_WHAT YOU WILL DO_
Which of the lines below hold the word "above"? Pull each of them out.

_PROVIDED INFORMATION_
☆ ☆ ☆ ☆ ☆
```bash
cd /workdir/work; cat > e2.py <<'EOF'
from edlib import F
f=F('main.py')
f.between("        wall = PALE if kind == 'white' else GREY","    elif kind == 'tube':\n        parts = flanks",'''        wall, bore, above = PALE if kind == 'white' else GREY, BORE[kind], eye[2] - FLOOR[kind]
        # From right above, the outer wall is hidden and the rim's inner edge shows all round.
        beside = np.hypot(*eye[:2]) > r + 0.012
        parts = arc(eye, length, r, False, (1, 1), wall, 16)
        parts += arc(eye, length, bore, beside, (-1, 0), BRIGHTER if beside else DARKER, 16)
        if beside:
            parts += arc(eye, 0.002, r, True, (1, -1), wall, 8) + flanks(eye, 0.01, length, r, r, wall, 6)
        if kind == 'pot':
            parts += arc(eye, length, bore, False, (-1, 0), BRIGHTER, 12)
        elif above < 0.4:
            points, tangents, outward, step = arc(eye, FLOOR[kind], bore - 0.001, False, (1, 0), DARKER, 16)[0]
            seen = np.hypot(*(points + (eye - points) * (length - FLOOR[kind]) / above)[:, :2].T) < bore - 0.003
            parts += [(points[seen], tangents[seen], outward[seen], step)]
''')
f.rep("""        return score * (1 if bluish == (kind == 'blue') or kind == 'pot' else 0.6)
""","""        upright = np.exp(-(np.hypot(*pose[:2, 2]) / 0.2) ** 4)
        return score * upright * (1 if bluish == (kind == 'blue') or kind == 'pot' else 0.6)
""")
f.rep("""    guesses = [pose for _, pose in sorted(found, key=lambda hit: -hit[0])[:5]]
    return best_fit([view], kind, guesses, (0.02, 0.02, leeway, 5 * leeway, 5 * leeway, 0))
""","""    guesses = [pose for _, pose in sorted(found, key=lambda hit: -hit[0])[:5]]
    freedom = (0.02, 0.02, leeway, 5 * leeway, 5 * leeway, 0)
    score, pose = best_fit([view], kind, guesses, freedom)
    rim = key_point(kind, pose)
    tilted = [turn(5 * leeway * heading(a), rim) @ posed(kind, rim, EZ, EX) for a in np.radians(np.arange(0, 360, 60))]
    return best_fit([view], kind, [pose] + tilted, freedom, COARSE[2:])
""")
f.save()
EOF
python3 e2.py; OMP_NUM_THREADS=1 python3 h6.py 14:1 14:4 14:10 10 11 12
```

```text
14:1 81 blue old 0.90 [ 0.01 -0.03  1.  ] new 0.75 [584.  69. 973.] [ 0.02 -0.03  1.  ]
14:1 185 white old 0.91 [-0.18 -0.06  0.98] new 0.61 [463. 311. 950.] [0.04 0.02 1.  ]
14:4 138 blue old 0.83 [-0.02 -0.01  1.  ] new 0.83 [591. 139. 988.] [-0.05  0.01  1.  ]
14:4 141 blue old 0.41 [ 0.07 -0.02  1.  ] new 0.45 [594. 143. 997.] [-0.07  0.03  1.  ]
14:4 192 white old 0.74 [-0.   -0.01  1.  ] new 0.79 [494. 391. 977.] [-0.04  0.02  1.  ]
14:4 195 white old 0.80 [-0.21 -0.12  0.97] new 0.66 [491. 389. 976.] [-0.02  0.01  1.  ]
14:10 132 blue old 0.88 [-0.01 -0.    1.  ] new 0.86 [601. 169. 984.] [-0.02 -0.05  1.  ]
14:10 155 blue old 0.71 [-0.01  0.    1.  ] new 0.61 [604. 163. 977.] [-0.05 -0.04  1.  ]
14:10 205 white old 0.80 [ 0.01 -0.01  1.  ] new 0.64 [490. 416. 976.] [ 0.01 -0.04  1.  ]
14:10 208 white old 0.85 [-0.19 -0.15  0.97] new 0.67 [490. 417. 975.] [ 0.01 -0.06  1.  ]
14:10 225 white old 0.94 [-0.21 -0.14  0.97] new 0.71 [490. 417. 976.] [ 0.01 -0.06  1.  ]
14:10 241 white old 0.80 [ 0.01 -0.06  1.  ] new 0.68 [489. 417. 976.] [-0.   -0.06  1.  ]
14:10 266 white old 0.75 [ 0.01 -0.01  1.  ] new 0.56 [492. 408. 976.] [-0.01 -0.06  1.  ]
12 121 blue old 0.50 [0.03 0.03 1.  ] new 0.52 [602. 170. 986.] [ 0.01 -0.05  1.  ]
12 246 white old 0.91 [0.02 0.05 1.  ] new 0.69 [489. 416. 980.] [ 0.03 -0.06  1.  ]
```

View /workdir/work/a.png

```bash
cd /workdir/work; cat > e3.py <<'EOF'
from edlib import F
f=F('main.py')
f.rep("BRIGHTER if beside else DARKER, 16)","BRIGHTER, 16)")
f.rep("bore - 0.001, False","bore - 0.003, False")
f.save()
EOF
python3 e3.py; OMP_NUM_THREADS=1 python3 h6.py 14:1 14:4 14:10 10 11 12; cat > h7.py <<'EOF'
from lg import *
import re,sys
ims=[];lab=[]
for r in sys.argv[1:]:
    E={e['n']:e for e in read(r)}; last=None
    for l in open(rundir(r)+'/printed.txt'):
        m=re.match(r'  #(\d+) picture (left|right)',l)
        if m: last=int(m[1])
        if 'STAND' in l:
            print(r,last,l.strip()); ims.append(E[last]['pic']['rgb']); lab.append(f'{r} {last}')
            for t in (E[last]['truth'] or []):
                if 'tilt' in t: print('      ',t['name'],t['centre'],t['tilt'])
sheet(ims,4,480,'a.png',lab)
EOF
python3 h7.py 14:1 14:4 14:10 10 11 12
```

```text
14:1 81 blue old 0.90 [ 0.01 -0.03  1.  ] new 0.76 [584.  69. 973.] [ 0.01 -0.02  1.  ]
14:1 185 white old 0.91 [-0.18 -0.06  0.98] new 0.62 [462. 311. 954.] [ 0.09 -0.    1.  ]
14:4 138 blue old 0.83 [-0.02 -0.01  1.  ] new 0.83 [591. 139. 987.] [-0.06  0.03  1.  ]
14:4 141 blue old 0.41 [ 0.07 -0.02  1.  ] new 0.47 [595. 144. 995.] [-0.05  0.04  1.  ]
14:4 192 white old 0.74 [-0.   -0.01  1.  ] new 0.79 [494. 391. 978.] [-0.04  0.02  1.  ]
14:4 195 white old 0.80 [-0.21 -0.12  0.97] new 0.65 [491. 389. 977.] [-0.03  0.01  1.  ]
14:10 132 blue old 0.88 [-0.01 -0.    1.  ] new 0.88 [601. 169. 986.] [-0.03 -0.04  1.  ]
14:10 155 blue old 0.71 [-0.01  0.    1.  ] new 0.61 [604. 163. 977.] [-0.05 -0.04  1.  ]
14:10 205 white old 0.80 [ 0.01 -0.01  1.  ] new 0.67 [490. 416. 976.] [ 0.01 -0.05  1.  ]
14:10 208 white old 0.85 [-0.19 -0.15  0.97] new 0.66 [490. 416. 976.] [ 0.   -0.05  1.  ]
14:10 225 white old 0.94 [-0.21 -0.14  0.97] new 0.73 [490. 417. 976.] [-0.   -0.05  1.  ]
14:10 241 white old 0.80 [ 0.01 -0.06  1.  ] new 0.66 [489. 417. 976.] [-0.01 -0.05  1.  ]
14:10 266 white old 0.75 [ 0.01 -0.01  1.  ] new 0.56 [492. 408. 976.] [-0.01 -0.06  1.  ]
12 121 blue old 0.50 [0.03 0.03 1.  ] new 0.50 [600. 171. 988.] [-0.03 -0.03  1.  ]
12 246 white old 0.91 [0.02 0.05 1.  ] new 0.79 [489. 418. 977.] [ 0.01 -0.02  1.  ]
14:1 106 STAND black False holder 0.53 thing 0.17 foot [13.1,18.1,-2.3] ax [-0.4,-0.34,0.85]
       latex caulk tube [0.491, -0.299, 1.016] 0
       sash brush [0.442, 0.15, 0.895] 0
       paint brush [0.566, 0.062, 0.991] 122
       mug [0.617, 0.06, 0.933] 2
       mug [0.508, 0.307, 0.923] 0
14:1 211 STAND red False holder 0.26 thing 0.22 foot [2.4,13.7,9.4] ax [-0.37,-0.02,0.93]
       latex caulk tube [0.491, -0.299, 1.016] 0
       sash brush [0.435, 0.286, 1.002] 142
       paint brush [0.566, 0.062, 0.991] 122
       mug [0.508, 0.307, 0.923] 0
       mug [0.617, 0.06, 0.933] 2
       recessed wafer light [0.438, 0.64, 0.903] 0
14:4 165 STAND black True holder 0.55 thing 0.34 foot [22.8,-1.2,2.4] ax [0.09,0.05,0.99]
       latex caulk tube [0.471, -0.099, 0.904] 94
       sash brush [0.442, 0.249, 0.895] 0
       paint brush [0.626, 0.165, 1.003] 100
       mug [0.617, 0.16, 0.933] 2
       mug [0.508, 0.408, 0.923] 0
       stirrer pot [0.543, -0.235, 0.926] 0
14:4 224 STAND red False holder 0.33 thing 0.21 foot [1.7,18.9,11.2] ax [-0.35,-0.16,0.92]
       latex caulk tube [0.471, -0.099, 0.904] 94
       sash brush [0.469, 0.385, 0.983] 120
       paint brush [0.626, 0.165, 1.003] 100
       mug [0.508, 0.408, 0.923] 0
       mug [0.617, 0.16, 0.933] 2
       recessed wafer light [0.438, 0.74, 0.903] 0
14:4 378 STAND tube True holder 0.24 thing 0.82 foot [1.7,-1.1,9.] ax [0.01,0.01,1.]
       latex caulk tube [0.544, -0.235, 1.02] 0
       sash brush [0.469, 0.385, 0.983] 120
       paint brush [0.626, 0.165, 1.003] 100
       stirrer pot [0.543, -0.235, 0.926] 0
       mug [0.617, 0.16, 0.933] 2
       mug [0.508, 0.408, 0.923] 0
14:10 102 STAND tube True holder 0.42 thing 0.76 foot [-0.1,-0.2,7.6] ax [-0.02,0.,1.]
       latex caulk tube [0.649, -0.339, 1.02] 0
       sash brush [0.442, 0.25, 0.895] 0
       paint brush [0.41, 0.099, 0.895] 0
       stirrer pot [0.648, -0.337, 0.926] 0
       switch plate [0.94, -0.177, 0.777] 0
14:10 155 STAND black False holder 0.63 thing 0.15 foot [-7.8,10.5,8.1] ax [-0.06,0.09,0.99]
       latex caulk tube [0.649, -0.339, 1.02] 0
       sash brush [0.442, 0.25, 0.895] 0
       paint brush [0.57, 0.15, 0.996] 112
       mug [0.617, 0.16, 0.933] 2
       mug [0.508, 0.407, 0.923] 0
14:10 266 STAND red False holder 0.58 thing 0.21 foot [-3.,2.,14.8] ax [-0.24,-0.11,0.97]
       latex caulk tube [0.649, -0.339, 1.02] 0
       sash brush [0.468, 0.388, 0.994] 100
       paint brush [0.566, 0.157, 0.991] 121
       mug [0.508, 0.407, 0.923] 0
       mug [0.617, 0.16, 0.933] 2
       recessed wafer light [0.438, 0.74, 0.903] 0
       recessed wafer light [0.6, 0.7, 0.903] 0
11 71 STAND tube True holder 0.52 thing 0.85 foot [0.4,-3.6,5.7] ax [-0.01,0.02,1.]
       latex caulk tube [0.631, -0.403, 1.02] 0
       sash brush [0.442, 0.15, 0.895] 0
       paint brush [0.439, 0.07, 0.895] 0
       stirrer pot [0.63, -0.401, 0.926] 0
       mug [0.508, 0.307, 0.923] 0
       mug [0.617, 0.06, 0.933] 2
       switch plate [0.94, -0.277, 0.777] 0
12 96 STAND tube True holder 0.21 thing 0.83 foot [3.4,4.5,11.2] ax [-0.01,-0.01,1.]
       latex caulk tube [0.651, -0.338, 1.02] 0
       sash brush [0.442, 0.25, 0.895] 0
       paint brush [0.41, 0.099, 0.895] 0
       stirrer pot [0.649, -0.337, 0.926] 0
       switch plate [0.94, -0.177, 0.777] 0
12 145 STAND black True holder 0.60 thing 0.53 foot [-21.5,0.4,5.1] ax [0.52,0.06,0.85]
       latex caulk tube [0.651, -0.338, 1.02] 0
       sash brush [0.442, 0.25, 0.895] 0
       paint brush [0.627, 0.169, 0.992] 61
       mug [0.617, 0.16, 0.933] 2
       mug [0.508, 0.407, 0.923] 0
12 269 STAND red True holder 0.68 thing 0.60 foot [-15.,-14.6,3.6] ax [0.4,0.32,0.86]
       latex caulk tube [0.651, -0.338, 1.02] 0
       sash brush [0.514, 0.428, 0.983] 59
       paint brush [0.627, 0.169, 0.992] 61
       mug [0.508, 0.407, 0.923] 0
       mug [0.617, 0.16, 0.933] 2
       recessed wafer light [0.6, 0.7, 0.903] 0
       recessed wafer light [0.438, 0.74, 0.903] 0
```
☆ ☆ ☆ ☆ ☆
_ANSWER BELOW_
f.between("        wall = PALE if kind == 'white' else GREY","    elif kind == 'tube':\n        parts = flanks",'''        wall, bore, above = PALE if kind == 'white' else GREY, BORE[kind], eye[2] - FLOOR[kind]
        # From right above, the outer wall is hidden and the rim's inner edge shows all round.
        elif above < 0.4:
            seen = np.hypot(*(points + (eye - points) * (length - FLOOR[kind]) / above)[:, :2].T) < bore - 0.003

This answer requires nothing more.